Q. TV has become a much bigger player than movies for the Hollywood press in recent years. Can you explain that evolution?

Waxman: TV production has ballooned with the rise of Netflix and other streaming services like Amazon Studios and Hulu. So there's a vastly increased amount of content to cover if you are an industry-facing publication, or even if you are consumer-facing.

At the same time, there is an overarching narrative about the changes to consumer behavior led by the streaming giants, and the subsequent shifts in the power structure in the entertainment industry. Meanwhile, movies have become a much tougher business overall, with a preponderance of those tied to superhero storytelling.

Q. There's more content being produced than ever before. How do you keep track of the casting, production, creation and finances of so many productions? How do marketers keep so many works in front of eyeballs?

Waxman: Hustle.

And hustle.  

Sharon Waxman
Sharon Waxman (Photo/E. Brady Robinson) Used with permission.

Q. Where do you think your sector will be in five years? How will the revenue mix and the content change?

Waxman: I'm not sure if by "my sector" you mean digital media or [business-to-business] media or entertainment.

Entertainment will continue to go through major upheaval, and a scrambling of the established order is underway. The studio system is over, as I've written elsewhere. Both signal an end to the major studio system that has reigned for more than 50 years, replaced by a mix of distribution giants.

Digital media has been decimated by Facebook and Google, though sites like ours whose business model relies on B-to-B revenue have been partially protected. We are all seeing revenue sucked away by Facebook, and have seen our advertisers migrate there and to Google. In that case, we get pennies on the dollar for CPMs. This is a shortsighted and greedy strategy by Facebook. They need to open their business model to allow legitimate news partners to share in the revenue.

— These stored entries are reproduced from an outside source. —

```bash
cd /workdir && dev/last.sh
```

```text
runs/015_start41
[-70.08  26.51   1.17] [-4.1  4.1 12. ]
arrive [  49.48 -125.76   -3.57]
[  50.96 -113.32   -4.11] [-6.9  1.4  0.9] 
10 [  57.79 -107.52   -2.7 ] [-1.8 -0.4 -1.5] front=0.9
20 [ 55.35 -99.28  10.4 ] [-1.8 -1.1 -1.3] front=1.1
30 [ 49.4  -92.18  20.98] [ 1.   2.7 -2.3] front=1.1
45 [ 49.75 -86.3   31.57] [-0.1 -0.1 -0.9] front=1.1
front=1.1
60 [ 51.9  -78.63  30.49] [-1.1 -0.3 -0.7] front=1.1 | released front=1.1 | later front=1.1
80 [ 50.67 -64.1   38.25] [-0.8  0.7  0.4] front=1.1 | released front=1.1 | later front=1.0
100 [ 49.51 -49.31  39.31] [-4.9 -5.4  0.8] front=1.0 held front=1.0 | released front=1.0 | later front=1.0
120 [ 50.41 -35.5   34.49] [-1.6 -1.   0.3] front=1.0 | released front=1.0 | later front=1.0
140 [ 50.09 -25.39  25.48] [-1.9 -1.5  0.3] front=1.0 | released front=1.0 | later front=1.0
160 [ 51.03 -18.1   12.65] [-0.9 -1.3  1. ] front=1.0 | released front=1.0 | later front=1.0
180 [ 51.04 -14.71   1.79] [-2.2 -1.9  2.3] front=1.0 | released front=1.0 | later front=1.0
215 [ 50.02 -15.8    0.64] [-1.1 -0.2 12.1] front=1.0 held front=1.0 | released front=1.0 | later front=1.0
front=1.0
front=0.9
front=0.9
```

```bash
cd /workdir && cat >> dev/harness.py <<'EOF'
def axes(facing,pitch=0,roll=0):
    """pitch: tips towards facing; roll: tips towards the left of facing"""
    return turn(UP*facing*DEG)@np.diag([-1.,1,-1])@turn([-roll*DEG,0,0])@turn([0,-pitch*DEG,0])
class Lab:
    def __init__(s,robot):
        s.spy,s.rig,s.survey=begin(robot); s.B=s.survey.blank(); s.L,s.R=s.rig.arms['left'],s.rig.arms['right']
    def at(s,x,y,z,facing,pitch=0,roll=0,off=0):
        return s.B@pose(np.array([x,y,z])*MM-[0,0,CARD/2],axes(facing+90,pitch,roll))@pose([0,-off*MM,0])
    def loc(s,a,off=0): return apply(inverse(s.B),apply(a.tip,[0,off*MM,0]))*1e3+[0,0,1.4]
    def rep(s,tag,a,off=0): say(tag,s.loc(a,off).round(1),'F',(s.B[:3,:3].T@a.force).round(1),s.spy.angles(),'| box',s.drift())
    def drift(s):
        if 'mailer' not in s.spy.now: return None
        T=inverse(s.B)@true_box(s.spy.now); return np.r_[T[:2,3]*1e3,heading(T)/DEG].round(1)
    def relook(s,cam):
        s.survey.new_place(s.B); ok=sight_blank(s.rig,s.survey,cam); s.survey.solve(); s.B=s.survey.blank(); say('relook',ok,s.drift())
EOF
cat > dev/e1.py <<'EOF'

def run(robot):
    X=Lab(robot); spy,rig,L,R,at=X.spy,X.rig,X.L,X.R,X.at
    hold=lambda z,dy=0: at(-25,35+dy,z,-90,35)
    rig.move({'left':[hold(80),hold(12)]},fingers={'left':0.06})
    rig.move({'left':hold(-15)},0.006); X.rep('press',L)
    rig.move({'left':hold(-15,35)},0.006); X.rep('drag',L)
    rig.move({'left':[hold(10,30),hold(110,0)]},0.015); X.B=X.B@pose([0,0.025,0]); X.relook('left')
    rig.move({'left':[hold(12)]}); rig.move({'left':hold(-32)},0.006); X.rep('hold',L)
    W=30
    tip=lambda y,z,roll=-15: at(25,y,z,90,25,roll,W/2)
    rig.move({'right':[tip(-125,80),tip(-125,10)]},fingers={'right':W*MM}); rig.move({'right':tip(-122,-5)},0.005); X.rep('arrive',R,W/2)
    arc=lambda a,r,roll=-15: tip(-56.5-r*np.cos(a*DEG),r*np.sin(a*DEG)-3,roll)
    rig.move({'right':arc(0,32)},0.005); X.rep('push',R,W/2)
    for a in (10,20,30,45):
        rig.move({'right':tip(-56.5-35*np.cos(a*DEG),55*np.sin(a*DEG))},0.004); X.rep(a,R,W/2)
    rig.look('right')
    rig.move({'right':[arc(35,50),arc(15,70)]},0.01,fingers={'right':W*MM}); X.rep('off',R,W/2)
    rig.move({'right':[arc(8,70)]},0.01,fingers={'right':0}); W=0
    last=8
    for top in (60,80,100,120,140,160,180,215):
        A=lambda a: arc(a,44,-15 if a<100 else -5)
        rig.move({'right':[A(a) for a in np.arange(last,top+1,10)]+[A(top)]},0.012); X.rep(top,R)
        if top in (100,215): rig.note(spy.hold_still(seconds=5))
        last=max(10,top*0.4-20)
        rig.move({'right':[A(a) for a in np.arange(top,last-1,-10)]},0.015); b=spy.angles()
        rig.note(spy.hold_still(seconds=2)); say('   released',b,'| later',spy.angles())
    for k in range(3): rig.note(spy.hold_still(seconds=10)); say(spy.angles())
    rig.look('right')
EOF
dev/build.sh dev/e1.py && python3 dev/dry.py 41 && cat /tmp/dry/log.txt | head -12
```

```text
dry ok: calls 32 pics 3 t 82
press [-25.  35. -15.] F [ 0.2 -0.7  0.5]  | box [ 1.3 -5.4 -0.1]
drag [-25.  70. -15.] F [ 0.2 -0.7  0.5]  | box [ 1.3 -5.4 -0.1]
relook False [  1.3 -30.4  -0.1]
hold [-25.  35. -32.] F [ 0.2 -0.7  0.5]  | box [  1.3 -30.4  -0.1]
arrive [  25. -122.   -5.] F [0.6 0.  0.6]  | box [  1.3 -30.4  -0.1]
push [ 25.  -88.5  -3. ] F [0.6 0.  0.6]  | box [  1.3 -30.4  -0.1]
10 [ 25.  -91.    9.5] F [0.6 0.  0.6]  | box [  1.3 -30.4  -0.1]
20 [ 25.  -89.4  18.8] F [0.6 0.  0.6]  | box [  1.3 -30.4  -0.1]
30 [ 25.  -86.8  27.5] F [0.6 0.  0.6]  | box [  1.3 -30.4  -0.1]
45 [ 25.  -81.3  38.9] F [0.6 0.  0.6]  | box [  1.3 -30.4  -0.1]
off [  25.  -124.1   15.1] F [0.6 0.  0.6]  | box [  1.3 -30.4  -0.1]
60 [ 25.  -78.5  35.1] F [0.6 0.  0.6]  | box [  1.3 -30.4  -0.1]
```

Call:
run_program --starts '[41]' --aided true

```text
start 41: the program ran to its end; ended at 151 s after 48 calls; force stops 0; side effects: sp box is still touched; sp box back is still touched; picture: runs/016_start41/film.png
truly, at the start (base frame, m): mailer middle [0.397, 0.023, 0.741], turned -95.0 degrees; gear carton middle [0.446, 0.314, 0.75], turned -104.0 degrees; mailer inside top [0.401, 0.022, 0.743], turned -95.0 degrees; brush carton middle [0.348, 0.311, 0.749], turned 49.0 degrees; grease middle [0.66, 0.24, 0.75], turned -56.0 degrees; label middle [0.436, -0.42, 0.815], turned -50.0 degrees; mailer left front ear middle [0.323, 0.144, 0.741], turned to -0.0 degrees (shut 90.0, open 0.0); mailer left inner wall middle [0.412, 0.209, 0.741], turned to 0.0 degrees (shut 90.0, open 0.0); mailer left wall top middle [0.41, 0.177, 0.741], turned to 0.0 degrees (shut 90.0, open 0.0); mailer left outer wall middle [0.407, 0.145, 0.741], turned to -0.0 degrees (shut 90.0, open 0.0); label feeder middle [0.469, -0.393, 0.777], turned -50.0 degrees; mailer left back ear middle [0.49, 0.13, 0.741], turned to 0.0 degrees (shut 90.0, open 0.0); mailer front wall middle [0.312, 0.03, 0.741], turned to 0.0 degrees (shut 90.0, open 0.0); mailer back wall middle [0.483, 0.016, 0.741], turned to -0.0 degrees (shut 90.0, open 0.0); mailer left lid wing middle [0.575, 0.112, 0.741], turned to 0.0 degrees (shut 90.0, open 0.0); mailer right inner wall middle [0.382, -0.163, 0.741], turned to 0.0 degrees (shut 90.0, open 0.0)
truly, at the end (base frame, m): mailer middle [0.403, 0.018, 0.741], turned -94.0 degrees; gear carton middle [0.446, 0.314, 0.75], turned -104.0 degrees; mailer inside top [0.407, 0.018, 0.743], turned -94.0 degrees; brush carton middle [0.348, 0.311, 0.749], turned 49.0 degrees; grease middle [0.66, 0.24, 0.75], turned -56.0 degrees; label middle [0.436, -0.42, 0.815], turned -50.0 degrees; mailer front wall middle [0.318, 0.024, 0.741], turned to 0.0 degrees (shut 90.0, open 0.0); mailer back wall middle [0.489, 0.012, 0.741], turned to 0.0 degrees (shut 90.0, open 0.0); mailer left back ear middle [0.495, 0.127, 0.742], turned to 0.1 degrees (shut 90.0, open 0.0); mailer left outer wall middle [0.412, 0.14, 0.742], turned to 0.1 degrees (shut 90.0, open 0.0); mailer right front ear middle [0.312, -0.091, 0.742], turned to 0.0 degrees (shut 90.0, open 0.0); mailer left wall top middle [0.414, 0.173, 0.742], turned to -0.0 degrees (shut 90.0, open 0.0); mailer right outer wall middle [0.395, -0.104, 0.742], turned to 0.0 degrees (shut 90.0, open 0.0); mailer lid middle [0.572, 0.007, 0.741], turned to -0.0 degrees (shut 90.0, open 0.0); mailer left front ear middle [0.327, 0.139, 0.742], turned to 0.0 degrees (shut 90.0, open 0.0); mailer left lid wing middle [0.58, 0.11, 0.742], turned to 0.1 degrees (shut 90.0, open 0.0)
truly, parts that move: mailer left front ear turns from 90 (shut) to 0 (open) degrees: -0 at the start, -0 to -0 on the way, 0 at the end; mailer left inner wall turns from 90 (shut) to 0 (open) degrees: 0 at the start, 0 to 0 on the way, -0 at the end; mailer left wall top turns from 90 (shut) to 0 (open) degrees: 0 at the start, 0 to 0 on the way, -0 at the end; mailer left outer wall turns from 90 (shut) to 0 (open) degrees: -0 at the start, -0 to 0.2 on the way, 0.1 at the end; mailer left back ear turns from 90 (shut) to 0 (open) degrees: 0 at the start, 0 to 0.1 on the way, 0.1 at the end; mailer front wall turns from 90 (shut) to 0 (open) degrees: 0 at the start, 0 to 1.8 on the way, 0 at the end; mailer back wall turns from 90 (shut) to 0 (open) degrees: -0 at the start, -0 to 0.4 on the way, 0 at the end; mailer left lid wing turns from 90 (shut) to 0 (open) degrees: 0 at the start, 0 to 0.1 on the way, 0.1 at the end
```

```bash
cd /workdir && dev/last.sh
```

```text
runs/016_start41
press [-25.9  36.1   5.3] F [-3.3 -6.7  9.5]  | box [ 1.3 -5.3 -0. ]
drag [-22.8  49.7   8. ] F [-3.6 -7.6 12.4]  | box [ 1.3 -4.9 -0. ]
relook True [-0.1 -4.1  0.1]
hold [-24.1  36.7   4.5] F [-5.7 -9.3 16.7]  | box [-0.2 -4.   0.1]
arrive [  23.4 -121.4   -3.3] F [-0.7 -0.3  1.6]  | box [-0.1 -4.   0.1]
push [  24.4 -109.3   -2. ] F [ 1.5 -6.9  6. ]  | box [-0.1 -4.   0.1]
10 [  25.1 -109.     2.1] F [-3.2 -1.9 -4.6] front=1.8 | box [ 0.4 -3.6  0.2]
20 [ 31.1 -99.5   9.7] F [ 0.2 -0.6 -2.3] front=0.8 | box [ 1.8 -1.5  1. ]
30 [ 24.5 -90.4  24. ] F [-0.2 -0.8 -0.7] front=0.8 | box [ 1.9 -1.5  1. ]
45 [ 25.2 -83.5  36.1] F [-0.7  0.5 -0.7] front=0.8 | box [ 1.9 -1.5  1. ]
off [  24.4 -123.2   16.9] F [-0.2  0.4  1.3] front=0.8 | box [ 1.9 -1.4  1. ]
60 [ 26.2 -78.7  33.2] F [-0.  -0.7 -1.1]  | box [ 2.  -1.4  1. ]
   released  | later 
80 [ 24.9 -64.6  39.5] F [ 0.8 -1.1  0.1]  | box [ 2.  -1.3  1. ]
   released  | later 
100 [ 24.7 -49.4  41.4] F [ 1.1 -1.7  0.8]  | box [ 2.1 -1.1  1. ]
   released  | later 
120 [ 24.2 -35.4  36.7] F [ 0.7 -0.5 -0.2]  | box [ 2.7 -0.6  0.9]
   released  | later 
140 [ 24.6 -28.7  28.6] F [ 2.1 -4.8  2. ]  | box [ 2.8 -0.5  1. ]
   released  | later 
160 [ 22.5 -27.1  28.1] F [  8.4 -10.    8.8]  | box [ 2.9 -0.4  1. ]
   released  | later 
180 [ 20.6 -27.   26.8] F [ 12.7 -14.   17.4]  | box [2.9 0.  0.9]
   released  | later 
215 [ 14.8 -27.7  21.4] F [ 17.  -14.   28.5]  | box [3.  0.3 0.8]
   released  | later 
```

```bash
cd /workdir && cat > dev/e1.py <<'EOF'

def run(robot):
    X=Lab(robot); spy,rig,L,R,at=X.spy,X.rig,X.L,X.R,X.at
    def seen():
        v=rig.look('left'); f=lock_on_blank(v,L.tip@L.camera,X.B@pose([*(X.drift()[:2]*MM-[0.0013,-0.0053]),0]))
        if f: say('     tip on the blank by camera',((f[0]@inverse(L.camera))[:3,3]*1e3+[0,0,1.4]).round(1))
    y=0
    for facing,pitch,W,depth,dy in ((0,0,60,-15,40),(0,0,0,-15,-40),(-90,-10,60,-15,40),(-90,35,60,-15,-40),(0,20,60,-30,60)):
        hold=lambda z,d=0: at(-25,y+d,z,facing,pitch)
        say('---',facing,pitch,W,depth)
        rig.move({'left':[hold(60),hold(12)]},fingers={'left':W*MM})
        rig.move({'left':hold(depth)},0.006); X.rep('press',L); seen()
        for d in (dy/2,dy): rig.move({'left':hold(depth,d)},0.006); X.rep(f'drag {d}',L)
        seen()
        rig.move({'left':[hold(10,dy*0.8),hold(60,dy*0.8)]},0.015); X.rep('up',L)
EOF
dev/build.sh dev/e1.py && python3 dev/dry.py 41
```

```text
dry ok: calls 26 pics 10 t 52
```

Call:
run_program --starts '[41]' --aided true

That said, every company in this sector needs to diversify. That's what we've done and are continuing to do, moving aggressively into the events space and building new products that we can monetize. Any media company that does not diversify risks extinction.

TheWrap has launched WrapWomen to drive initiatives around women's leadership, is launching a summit for 1,000 women in media and entertainment this fall and continues to grow our thriving Grill franchise, about the convergence of entertainment and technology.

Quick hits

SMALL NEWSROOMS, BIG IDEAS: Chasing a crooked mayor, marking the anniversary of a community-changing storm. Poynter's Kristen Hare on how these news outlets did it

THE COST OF AN APOLOGY: It may be too high for a freelancer to complain of shoddy treatment, writes Abby Seiff for Columbia Journalism Review. "Our job, in this freelance system, is to stay silent. We protect ourselves with whisper networks of correspondents who quietly tell one another which editors to avoid, what publications to steer clear from. At the end of the day, no one wants to be the one to raise a voice. The stakes are too high; the scales too tipped."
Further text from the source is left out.